Выйдя от бригвоенюриста, прокурор дивизии хмуро кивнул Але, она взяла свой баульчик:
— До свиданья!
— А подушку? — спохватился солдат.
— Что я, маленькая? — и даже вспыхнула, представив, как тащится в обнимку с подушкой в цветной наволочке.
…Долго ехали в кузове полуторки. Капитан молчал. Але хотелось спросить, что случилось с тем, кто до нее был секретарем прокурора дивизии. Но вопрос ей самой казался глупым: наверняка того человека убили. Мужчина это был или женщина?
Вдруг кто-то крикнул: «Воздух!»
Машина встала, капитан перепрыгнул за борт, Аля с баульчиком в руках — следом. Где-то глухо ухнуло, и Алю вдруг понесло, затолкало вбок, не удержаться… Поймал ее капитан, придержал твердой рукой, сказал неодобрительно:
— Пушинка.
Шофер долго возился с мотором, было холодно, темнело.

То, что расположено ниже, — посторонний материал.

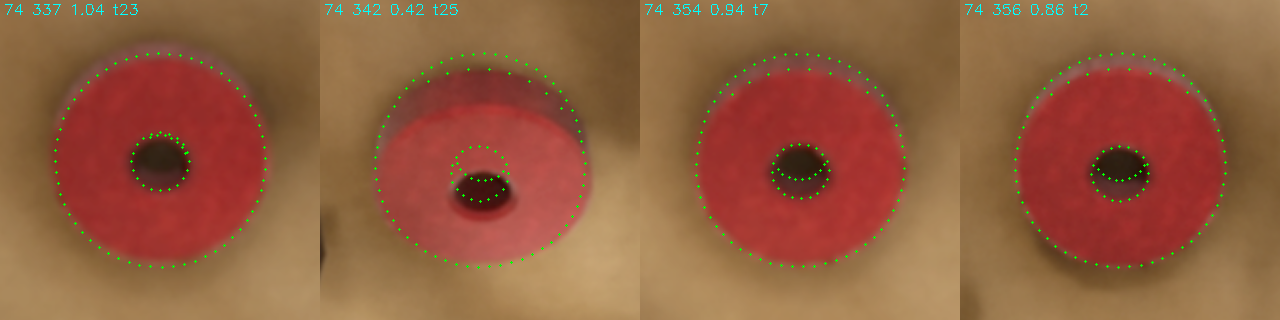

Посыпал снег, густо покрывая мелколесье, голое, сиротливое. Казалось, этот день никогда не кончится. Наконец поехали. Тряслись опять в кузове, при посадке Аля разглядела: сиденье у шофера было уполовинено, видать, побывал в переделках.
Совсем темно, ночь облачная. Где они? Машина остановилась.
— Приехали, — вздохнул капитан и помог Але в темноте слезть с машины. Она даже «спасибо» не выговорила, так замерзла.
Вслед за прокурором дивизии она вошла в землянку. Он зажег фитиль в гильзе снаряда на поставленном на попа ящике, снял шинель и шапку. Круглая голова обрита наголо, лоб низкий, широкий, надбровные дуги выпирают, а на них крыльями — темные брови. Между небольших темных глаз короткий нос, а рот широкий, полногубый.